وَاعْلَمْ أَنَّ الصَّلاَةَ تَجِبُ بِأَوَّلِ الوَقْتِ وُجُوْباً مُوَسَعاً فَلَهُ التَّأْخِيْرُ عَنْ أَوَّلِهِ إِلىَ وَقْتٍ يَسَعُهاَ بِشَرْطِ أَنْ يَعْزَمَ عَلَى فَعْلِهاَ فِيْهِ , وَلَوْ أَدْرَكَ فيِ الوَقْتِ رَكْعَةً لاَ دُوْنَهاَ فاَلكُلُّ أَدَاءً وَإِلاَّ فَقَضَاءً

Ketahuilah, bahwa shalat wajib di awal waktu, wajib yang leluasa, artinya boleh menunda shalat dari awal waktu sampai akhir waktu, yang memang cukup waktu untuk melaksanakannya, ini dengan syarat berniat ‘azam (direncanakan) akan shalat di waktu tersebut. Jika dalam waktu hanya melakukan satu raka’at, tidak dibawah satu raka’at, maka semua raka’at termasuk melakukan tunai, sedang jika tidak termasuk qodlo.

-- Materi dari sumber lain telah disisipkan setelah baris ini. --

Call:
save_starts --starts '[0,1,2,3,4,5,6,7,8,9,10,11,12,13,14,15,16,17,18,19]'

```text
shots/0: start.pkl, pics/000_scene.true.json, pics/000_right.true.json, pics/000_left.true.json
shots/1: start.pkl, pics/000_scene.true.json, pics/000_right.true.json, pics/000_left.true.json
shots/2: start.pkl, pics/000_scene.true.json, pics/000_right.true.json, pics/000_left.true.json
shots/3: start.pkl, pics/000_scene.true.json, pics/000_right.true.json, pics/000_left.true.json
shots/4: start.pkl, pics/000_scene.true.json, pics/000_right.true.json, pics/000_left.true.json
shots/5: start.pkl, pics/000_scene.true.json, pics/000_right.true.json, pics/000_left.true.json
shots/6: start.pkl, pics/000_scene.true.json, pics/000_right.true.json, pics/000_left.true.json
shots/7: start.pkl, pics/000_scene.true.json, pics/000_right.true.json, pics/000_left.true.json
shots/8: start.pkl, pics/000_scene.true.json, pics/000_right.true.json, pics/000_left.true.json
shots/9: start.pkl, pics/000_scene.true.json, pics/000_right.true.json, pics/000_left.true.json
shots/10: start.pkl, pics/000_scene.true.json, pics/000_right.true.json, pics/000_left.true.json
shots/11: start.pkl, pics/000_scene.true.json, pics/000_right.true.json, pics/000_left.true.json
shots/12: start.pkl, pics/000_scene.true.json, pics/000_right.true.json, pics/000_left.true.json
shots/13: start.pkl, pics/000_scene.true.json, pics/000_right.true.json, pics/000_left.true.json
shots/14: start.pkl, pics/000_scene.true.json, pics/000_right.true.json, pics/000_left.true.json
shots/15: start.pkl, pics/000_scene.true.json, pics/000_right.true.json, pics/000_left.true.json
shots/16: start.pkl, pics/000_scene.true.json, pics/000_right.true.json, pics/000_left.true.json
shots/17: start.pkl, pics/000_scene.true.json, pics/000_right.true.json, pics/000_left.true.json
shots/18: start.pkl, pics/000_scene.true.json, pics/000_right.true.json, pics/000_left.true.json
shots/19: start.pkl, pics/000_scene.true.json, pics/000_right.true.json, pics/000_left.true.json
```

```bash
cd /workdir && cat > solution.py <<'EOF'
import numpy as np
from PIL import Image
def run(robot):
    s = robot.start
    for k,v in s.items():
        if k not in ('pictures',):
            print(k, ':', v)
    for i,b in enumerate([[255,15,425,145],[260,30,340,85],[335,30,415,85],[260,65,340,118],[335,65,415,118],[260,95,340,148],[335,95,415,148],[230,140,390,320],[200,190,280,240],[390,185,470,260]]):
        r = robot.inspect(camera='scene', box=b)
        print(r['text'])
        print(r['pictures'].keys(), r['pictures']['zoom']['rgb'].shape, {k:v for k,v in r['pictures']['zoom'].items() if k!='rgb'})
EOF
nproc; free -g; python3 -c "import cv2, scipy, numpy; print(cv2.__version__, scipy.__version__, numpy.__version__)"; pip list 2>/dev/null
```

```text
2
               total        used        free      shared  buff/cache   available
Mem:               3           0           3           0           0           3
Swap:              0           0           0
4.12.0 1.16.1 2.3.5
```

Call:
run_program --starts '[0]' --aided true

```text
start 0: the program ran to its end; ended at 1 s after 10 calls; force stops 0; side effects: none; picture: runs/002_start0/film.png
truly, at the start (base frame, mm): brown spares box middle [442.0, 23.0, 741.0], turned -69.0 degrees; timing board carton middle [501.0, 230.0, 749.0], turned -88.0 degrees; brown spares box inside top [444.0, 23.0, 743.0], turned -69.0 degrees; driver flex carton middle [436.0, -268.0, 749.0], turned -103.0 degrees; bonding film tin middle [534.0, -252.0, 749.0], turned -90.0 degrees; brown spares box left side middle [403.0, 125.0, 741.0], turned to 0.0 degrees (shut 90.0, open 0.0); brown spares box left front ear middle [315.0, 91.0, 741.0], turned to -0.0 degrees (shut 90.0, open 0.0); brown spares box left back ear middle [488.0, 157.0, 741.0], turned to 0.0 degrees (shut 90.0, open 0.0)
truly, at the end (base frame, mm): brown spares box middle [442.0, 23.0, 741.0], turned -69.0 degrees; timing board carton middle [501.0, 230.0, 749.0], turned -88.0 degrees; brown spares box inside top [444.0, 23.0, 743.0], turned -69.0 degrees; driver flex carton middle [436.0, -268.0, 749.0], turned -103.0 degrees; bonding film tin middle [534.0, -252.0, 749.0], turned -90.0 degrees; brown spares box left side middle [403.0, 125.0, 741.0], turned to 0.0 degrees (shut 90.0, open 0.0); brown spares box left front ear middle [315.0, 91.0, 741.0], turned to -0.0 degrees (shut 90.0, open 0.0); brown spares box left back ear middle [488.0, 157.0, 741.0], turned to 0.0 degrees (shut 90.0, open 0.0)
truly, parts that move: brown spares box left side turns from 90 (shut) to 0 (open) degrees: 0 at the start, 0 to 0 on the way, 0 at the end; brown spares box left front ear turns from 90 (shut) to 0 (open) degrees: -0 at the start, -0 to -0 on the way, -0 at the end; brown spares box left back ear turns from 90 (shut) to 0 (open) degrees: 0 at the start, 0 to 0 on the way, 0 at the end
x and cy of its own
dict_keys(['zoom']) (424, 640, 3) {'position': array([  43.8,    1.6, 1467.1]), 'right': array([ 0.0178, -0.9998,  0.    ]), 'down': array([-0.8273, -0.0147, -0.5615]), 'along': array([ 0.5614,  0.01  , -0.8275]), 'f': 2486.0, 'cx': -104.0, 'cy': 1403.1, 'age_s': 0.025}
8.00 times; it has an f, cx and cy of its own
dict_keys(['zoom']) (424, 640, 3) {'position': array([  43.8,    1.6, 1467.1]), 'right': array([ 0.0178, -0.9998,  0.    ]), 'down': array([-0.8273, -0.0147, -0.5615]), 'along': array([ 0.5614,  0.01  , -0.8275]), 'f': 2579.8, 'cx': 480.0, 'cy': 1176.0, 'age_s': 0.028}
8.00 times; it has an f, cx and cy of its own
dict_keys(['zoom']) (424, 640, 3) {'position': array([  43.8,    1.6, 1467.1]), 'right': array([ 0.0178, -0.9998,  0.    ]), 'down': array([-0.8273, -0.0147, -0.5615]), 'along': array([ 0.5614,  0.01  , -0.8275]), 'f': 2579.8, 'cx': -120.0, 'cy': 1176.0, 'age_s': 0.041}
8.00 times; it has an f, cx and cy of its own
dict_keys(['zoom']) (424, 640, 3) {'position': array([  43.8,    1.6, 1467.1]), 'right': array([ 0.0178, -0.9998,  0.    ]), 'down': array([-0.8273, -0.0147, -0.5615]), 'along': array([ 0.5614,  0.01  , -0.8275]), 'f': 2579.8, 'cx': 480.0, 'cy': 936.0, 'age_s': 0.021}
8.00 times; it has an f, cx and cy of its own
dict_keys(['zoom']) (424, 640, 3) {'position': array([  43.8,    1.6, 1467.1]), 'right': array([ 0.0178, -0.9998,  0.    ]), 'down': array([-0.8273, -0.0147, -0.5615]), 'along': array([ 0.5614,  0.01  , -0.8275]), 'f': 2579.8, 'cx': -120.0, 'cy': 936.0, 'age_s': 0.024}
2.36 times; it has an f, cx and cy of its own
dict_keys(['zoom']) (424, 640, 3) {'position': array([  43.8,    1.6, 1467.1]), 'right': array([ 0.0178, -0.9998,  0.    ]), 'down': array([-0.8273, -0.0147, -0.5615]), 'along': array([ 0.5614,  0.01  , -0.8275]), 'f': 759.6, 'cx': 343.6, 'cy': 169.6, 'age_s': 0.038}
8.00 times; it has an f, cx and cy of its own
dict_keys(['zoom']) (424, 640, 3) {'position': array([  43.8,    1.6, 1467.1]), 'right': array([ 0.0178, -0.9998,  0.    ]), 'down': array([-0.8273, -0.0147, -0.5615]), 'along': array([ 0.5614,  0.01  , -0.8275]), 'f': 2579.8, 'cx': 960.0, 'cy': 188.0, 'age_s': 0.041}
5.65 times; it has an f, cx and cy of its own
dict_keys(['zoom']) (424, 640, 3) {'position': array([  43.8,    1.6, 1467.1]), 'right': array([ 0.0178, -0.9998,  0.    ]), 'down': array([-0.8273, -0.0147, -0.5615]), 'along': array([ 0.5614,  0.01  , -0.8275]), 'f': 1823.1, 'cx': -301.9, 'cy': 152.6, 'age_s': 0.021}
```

وَيَأْثِمُ بِإِخْرَاجِ بَعْضِهاَ عَنِ الوَقْتِ وَإِنْ أَدْرَكَ رَكْعَةً نَعَمْ لَوْ شَرَعَ فيِ غَيْرِ الجُمْعَةِ وَقَدْ بَقِيَ ماَ يَسَعُهاَ جاَزَ لَهُ بِلاَ كَرَاهَةٍ أَنْ يَطَوِّْلُهاَ بِالقِرَاءَةِ أَوْ الذِّكْرِ حَتَّى يَخْرُجَ الوَقْتُ وَإِنْ لَمْ يُوَقِعُ مِنْهاَ رَكْعَةً فِيْهِ عَلَى المُعْتَمَدِ فَإِنْ لَمْ يَبْقَ مِنَ الوَقْتِ ماَ يَسَعُهاَ أَوْ كاَنَتْ جُمْعَةً لَمْ يَجُزْ المَدُّ وَلاَ يُسَنُّ الاِقْتِصاَرُ عَلَى أَرْكاَنِ الصَّلاَةِ ِلإِدْرَاكِ كَلِّهاَ فيِ الوَقْتِ

Seseorang berdosa, jika menunda shalat sampai melakukan shalat melewati batas waktu, meskipun dalam waktu dapat  melakukan satu raka’at. Betul demikian, jika mau melakukan shalat selain jum’at lalu masih tersisa waktu melakukan shalat, baginya boleh tanpa makruh, memperpanjang bacaan dan dzikir shalat, sampai melewati batas waktu shalat, meskipun tidak satu raka’at-pun masuk dalam waktu, ini menurut pendapat kuat. Sebaliknya jika tidak tersisa cukup waktu atau shalatnya shalat jum’at maka tidak boleh memperpanjang bacaan dan dzikir. Dan juga tidak disunnahkan mempersingkat rukun-rukun shalat karena untuk mengejar semua raka’at shalat dalam waktu.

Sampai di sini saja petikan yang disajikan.